"Inspector Priest," I told her. "I believe you'd like some advice about the security of your home?"
"Annabelle Wilberforce." She pulled off a glove and held out her hand, looking straight into my face and smiling. Her nose wrinkled when she smiled. I was suddenly struck by an osmosis problem: my throat felt dry but my knees had turned to water.
"I didn't expect an inspector to call…" She paused and laughed.
I picked up the drift. "There's the makings of a play in there somewhere," I said. I went on: "Wilf Trumble asked me to come, and when Wilf says jump, we jump."
"Did you work with Wilf?" she asked.
"We overlapped careers for a while, but he's always been a friend of the family."
"He and Betty worship at St. Bidulph's. They are a lovely couple."
I asked her to take me round the exterior of the house. It was a fine building and had been extensively modernised. I bet the current vicar would have preferred it to the tacky little box they'd put him in.
"Do you do all the gardening yourself, Mrs. Wilberforce?" I asked.

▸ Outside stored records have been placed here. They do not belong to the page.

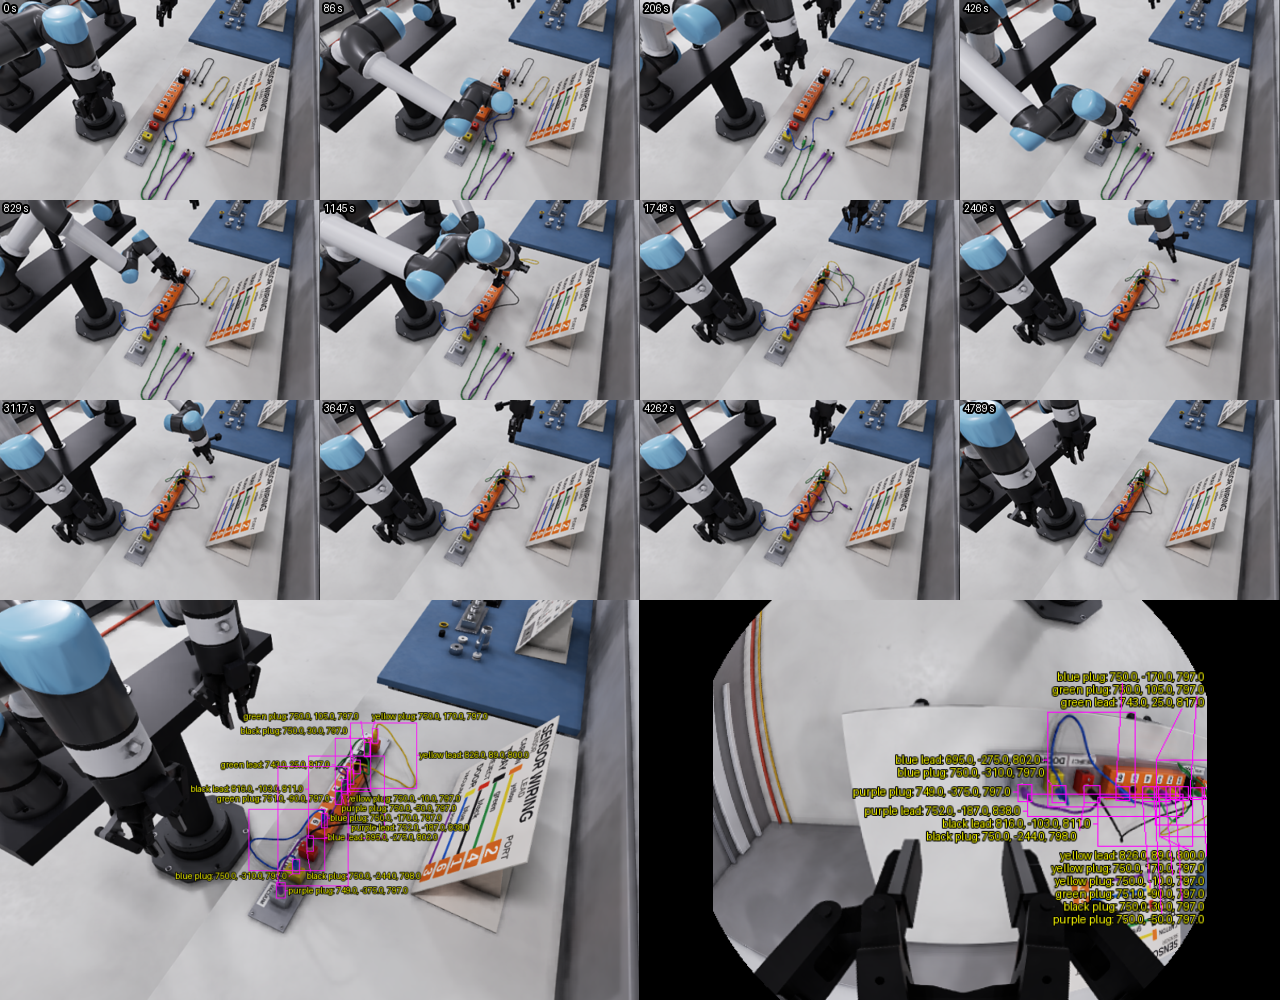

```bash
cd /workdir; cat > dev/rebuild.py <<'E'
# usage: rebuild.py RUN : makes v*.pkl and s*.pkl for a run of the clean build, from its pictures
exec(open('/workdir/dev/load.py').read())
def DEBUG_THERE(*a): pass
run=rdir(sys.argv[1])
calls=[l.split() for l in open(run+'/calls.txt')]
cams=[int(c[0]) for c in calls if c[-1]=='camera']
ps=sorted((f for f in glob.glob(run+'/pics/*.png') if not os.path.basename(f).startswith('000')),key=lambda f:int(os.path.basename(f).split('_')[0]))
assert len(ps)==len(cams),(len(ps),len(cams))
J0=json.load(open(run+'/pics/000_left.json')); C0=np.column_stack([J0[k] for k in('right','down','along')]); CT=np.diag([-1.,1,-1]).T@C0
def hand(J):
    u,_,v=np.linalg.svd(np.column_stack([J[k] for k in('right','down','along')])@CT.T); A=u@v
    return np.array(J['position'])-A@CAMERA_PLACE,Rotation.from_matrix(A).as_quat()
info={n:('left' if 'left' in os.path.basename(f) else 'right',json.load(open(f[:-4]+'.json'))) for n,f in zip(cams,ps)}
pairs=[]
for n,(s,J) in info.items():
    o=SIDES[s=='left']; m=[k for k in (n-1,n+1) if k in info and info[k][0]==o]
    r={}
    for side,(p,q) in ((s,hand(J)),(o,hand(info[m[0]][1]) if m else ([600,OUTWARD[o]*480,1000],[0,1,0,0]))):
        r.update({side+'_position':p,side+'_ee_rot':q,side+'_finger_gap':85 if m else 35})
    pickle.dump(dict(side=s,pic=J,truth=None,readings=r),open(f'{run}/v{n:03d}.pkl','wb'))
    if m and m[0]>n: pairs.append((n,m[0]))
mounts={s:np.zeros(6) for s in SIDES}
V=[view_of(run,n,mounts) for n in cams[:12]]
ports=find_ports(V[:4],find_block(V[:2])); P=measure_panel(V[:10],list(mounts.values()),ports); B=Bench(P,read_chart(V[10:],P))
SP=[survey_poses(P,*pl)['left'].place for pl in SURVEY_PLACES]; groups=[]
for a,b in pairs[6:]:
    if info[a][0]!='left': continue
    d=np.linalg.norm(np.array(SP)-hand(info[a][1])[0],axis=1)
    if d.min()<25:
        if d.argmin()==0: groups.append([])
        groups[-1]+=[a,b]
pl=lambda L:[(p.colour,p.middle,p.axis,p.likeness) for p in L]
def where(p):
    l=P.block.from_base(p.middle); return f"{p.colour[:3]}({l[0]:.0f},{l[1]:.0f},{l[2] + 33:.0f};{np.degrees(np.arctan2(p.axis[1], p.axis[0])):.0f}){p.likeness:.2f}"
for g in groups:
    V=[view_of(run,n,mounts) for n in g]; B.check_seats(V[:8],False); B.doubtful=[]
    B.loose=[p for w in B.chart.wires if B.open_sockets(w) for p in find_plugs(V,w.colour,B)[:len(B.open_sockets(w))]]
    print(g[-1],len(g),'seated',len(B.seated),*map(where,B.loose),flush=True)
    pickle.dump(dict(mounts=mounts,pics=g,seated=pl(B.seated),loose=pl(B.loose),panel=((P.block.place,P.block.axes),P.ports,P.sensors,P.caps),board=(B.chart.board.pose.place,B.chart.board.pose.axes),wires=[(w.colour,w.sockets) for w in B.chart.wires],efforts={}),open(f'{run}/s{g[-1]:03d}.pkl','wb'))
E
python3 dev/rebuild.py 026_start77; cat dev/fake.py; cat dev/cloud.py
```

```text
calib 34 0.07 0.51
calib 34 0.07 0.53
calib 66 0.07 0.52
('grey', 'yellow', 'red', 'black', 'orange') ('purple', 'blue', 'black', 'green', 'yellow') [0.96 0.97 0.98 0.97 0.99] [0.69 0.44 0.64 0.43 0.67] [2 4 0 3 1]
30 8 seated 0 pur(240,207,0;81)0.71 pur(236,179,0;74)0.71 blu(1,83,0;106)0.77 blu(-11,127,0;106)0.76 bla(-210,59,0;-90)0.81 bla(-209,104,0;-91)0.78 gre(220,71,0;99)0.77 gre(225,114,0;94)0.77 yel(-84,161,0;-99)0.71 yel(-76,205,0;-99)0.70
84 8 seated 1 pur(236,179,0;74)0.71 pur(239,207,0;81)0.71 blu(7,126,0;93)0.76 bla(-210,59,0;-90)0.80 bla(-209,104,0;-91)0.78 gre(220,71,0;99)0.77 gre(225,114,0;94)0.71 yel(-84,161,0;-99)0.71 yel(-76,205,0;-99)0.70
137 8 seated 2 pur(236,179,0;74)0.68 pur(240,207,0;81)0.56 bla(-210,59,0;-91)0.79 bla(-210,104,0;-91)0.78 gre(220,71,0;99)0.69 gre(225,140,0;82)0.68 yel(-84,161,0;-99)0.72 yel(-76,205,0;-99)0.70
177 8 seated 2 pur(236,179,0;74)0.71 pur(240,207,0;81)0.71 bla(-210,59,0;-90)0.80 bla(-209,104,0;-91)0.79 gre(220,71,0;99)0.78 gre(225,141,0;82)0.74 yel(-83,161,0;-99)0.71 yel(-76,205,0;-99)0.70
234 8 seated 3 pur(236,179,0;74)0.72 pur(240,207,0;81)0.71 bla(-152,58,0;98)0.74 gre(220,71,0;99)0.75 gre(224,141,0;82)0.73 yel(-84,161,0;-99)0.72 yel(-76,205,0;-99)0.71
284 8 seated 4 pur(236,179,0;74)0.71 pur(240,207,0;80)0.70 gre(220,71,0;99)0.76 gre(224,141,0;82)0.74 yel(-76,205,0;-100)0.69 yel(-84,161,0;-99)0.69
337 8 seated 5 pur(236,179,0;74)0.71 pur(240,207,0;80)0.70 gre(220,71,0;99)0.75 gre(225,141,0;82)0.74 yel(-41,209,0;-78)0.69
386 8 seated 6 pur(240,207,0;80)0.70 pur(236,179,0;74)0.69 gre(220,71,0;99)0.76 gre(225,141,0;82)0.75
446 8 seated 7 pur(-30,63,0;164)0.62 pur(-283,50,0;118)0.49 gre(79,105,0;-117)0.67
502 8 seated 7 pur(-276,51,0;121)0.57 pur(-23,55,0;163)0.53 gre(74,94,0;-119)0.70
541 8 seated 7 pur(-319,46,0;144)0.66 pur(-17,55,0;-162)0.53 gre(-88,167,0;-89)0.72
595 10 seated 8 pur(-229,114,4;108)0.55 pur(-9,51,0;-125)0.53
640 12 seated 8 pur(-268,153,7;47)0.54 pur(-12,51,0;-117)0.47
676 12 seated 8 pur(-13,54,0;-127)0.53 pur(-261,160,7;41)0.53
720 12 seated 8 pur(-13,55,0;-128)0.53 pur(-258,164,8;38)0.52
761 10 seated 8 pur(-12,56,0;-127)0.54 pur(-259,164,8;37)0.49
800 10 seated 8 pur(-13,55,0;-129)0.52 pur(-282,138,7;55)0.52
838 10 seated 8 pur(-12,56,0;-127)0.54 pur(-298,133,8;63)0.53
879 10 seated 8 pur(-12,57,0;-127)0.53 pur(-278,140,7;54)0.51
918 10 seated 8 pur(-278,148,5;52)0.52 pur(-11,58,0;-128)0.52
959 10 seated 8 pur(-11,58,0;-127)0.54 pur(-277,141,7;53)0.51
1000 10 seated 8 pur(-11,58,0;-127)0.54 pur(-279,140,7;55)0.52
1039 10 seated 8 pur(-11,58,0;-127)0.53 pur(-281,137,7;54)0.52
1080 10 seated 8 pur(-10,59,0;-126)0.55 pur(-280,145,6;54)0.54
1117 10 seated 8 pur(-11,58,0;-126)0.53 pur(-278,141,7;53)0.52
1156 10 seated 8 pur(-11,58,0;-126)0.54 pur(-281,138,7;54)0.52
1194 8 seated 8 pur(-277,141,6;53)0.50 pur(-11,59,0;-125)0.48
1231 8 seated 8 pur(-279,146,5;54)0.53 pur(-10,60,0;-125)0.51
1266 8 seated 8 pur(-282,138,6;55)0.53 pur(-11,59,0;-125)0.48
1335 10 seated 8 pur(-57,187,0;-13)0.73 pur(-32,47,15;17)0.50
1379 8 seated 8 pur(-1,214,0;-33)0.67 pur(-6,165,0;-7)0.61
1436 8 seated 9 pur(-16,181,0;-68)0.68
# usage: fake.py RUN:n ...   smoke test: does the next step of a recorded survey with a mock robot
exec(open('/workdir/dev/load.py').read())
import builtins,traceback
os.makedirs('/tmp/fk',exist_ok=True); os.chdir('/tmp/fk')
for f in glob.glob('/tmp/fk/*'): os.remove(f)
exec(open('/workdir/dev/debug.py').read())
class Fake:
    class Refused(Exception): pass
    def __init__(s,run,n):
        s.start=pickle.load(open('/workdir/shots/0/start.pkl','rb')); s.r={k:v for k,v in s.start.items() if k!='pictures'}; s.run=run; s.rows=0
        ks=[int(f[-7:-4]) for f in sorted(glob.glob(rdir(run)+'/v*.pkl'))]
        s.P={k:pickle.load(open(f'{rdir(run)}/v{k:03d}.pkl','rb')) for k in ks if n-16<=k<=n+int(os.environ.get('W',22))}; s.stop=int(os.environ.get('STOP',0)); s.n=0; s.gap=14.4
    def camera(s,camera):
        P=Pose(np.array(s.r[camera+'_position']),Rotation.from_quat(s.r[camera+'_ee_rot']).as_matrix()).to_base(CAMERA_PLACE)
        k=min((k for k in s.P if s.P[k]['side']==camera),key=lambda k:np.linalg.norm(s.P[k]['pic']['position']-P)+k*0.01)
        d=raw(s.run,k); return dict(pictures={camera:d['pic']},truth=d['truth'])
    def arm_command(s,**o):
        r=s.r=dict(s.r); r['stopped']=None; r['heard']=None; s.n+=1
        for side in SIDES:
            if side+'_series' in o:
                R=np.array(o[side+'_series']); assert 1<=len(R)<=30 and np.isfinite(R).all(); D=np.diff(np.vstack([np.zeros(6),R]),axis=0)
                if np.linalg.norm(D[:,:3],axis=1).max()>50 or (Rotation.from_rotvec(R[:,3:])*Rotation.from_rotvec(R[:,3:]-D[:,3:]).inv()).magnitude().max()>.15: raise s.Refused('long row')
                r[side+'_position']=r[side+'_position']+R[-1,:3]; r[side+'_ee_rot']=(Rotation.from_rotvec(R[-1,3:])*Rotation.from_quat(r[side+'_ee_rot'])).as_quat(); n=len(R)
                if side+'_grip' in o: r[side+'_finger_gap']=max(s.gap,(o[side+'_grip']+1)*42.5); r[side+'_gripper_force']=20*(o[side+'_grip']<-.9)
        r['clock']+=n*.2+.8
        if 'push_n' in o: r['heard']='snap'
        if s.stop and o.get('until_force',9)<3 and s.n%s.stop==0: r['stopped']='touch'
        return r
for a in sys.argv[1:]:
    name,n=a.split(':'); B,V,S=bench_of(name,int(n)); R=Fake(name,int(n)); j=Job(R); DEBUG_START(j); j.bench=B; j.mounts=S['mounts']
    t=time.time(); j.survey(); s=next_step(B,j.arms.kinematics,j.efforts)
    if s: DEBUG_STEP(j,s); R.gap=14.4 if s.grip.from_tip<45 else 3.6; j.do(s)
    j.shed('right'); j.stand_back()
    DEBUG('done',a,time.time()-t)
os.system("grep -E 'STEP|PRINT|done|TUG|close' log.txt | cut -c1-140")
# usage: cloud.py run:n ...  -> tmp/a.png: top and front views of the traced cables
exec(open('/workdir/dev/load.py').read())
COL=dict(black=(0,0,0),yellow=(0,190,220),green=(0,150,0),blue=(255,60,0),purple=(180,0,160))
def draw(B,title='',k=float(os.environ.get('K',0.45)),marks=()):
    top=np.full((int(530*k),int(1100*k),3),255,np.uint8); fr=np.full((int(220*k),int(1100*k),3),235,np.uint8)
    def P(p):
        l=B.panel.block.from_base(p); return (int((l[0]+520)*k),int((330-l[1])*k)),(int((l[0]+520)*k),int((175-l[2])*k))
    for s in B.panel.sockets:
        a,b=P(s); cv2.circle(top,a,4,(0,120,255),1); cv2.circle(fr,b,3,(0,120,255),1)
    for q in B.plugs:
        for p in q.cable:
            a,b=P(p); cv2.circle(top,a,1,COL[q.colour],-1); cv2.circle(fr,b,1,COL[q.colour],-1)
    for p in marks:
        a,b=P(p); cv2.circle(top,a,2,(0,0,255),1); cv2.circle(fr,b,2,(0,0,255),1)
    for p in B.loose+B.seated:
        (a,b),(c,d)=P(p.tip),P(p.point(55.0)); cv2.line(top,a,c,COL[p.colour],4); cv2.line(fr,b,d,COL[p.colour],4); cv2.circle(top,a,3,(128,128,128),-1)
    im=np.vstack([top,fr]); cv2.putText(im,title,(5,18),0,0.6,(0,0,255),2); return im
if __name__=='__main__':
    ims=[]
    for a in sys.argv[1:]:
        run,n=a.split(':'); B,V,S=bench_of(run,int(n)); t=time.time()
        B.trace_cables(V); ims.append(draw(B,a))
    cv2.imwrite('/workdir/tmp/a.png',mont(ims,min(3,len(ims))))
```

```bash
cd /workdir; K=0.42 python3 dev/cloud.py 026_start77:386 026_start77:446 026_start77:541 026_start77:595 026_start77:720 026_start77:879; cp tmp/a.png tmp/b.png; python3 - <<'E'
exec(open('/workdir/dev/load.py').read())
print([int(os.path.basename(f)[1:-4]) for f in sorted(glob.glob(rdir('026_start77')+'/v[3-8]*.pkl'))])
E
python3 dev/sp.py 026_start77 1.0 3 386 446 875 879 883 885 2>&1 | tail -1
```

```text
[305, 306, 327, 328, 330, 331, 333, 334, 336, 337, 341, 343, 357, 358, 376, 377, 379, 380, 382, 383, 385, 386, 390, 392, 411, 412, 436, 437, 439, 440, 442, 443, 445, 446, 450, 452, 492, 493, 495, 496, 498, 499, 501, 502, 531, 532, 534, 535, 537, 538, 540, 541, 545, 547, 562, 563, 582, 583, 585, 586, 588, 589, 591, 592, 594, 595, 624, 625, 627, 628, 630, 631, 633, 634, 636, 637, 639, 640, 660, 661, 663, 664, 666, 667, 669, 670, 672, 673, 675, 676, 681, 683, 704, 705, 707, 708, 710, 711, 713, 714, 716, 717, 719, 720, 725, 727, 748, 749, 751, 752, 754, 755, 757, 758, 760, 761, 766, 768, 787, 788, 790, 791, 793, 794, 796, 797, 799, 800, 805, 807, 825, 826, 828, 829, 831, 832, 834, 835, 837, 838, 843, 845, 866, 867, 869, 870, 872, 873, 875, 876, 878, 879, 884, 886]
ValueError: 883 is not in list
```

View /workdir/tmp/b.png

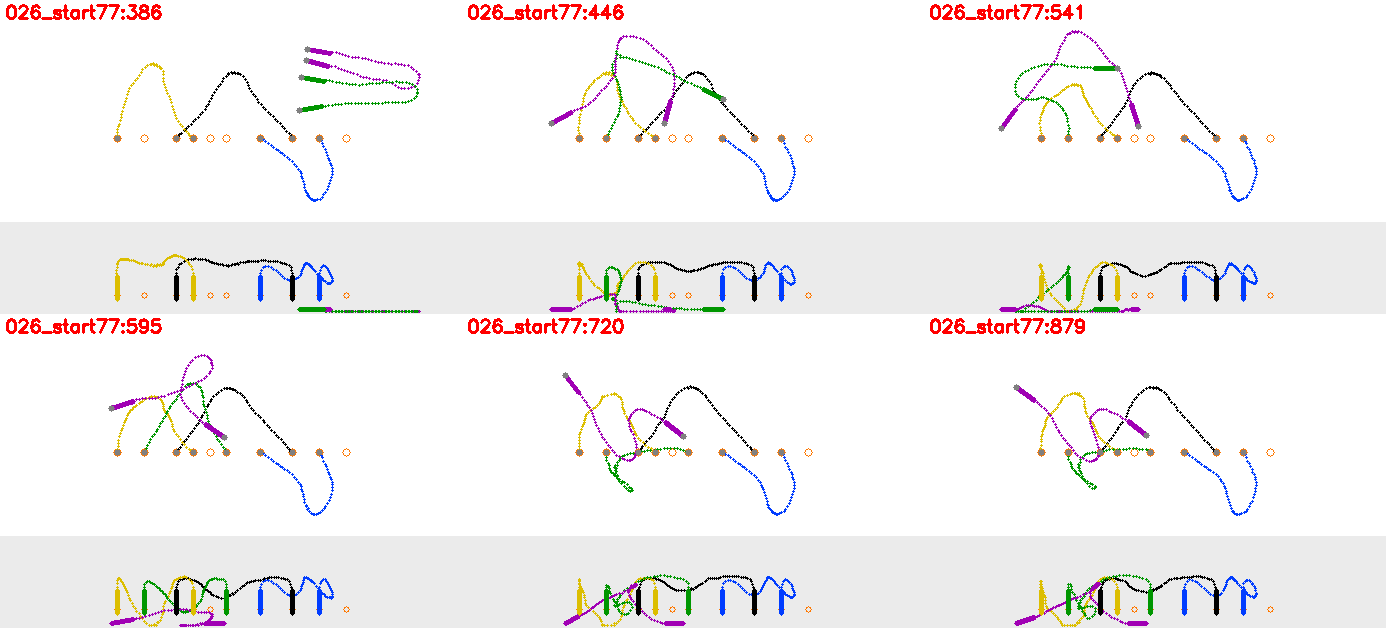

"Please, call me Annabelle," she said. "An old gentleman from up the road does most of it. He says I undo all his work."
A few window locks and perhaps a burglar alarm were all that was required. I gave the speech about it being impossible to keep out a really determined thief but most were easily deterred by a few simple precautions. She didn't want to invest in a Rottweiler, thank God. I gave her a rough idea of what it would cost and recommended a couple of people who would do a good job.
"That's a relief," she said. "I'd heard some rather extravagant prices being quoted. Can I offer you a cup of tea, Inspector Priest? I assume you can drink tea when on duty. Or would you prefer coffee?"
"I'm probably off duty by now," I answered, 'in which case I would love a cup of tea. And it's Charles or Charlie, I answer to either."
The tea came in a delicate china service, with home-made fruit cake. I restrained myself and used just the tip of the spoon in the sugar, instead of my normal four big ones. When Annabelle noticed that I drank it black she asked if I would like lemon. Conversation was awkward and aimless for a while, then she referred back to our opening remarks.
"Do you go to the theatre at all, Charles?"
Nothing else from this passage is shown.